С эстетической точки зрения ситуация была выгодна для Хефгена: рядом со слишком уж крупной четой он казался стройным, а рядом с подвижным, но уродливым карлом – шефом рекламы – высоким и статным. Впрочем, и лицо его, как оно ни было бледно и мрачно, все же являло собой отрадный контраст с теми тремя лицами, которые его окружали: впалые виски и сильный подбородок все же выдавали лицо человека, жившего и страдавшего. Лицо же его мясистого покровителя было разбухшей свиной маской, мордочка инженю – маской воплощенной глупости, а у руководителя пропаганды была просто перекошенная рожа.
Инженю сказала, метнув задушевный взгляд в директора, к которому питала тайное – однако же и не слишком тайное – расположение:
– Я вам ведь еще не говорила, Хендрик, в каком я восторге от вашего Гамлета!
Он молча пожал ей руку, причем подошел к ней на шаг и попытался взглянуть на нее тем же задушевным взглядом, каким ее наделила сама природа, Попытка была обречена на неудачу: рыбьи глаза, напоминающие драгоценные камни, не могли излучать столько мягкого тепла. Поэтому он тотчас сделал серьезное, почти сердитое официальное лицо и пробормотал:
– Я хочу сказать несколько слов.
И поднял голос.
Голос был безукоризненно поставлен, и утонченные металлические переливы достигли самых дальних уголков огромного зала:
– Господин премьер-министр, ваши превосходительства, ваши высочества, дамы и господа! Мы гордимся – да, мы гордимся, что имеем счастье праздновать эту дату в этом доме с вами, господин премьер-министр, и с вашей очаровательной супругой…
При первых же звуках его голоса смолк взволнованный говор двухтысячной толпы. Все, подобострастно застыв, слушали длинную патетическую и пошлую поздравительную речь, которую произносил директор, сенатор и государственный советник в честь своего премьер-министра. Все глаза устремились на Хендрика Хефгена. Все им восхищались. Он принадлежал к власть имущим. Он купался в сиянии власти – до поры до времени. Он был одним из самых изысканных представителей этой власти. Сорокатрехлетие хозяина придало знаменитому голосу неожиданно радостные тона. Хефген высоко поднял подбородок, глаза сияли, скупой и смелый жест был очень красив. Тщательнейшим образом он избегал правды. Скальпированный Цезарь, шеф рекламы и всесильная инженю, казалось, следили за тем, чтобы с его губ сходила только ложь, одна ложь, ничего, кроме лжи: таков был тайный сговор, связывавший всех в этом зале, да и во всей стране.
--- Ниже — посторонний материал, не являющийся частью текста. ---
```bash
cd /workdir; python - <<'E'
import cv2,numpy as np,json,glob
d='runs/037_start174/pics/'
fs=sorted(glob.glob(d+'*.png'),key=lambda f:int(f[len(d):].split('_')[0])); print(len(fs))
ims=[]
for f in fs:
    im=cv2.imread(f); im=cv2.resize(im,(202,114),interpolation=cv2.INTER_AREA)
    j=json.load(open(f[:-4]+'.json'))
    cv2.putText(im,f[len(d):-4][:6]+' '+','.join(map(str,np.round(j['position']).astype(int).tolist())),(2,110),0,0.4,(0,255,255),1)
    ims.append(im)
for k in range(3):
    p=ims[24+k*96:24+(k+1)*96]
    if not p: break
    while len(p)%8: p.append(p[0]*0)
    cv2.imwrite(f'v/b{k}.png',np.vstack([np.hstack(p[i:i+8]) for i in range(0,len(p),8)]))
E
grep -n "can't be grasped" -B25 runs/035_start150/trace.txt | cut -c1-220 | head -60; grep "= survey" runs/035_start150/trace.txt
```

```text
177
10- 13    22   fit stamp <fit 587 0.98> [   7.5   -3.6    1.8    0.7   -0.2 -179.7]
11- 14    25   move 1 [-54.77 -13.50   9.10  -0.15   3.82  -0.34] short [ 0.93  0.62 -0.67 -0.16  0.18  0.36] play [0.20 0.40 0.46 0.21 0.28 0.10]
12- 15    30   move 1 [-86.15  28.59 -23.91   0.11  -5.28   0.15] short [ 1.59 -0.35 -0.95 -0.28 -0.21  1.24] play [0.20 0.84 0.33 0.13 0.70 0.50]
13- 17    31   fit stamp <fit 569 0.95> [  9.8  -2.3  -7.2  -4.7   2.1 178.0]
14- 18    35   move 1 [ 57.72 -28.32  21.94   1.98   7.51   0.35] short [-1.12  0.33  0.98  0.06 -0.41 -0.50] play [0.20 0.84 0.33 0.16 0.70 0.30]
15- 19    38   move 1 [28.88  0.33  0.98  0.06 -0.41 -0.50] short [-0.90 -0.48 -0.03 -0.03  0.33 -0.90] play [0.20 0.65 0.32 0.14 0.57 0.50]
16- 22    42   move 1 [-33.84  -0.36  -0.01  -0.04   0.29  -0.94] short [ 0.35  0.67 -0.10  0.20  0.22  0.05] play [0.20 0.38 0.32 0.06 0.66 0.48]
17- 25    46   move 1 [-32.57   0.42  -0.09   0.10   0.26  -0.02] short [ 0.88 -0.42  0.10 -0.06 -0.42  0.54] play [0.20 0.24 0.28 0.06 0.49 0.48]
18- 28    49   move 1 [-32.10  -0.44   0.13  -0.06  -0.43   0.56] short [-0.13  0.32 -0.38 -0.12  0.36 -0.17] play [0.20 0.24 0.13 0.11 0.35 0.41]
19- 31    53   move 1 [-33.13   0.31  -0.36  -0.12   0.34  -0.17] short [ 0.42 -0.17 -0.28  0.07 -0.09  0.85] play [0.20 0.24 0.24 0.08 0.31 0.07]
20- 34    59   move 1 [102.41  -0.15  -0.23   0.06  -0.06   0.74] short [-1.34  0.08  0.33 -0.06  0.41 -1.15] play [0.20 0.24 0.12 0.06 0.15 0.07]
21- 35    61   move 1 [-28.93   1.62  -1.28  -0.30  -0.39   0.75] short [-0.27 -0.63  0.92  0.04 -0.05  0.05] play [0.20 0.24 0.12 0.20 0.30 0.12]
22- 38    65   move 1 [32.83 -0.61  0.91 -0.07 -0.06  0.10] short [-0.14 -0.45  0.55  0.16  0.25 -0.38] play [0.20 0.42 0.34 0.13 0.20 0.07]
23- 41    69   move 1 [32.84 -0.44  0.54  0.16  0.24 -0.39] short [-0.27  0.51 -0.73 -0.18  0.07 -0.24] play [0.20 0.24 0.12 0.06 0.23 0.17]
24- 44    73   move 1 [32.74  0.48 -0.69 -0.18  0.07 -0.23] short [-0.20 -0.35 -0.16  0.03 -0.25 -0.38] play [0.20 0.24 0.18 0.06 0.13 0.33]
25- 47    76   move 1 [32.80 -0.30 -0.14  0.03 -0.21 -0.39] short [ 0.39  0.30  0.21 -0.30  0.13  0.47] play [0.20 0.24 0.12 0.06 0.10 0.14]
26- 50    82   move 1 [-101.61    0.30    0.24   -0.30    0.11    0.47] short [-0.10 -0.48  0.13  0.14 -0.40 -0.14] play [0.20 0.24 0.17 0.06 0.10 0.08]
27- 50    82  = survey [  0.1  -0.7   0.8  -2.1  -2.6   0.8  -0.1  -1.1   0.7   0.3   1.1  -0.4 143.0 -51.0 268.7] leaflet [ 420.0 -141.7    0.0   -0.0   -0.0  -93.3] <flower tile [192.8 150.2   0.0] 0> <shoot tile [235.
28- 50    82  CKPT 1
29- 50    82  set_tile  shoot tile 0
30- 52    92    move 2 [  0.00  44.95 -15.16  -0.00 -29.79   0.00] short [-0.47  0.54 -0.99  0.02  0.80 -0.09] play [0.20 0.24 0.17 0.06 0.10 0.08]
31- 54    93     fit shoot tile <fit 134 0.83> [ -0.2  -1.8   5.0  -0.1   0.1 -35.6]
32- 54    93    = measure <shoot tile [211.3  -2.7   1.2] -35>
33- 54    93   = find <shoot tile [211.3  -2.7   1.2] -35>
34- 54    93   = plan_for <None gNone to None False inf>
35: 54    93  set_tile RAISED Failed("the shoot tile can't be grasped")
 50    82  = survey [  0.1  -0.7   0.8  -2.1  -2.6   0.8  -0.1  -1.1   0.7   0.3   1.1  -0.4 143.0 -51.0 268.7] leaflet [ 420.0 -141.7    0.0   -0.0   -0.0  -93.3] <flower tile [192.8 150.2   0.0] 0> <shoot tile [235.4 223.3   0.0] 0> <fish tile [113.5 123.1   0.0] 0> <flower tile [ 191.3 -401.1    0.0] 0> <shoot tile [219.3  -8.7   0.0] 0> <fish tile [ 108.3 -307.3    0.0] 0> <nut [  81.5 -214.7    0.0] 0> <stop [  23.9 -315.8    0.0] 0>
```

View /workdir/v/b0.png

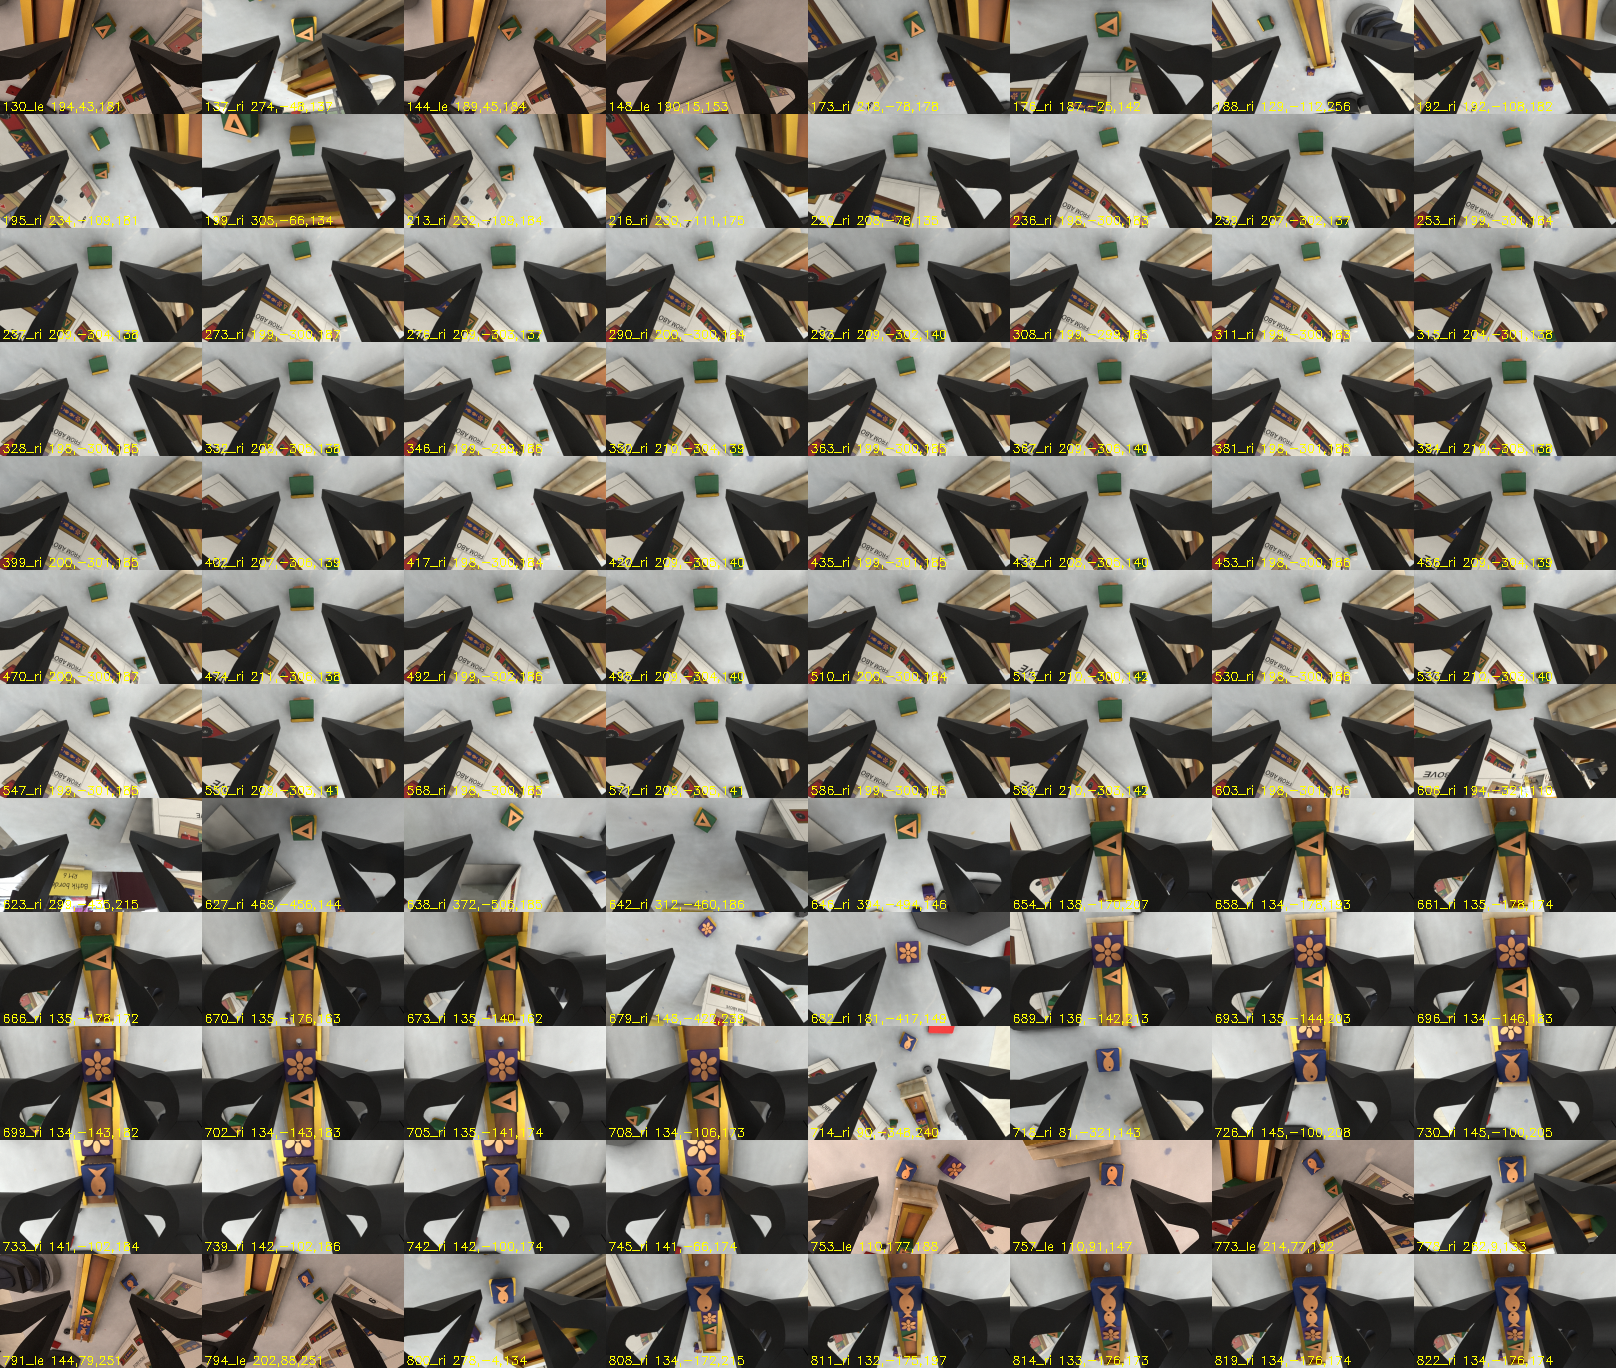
Когда он в бравурно-приподнятом темпе приближался к концу своей речи, красивая моложавая дама – жена известного кинорежиссера, скромно стоявшая в дальнем углу, беззвучно шепнула своей соседке:
– Когда он кончит, надо будет подойти и пожать ему руку. Фантастика! Я ведь его знаю еще по Гамбургу. Вот были веселые времена! Ну и карьера!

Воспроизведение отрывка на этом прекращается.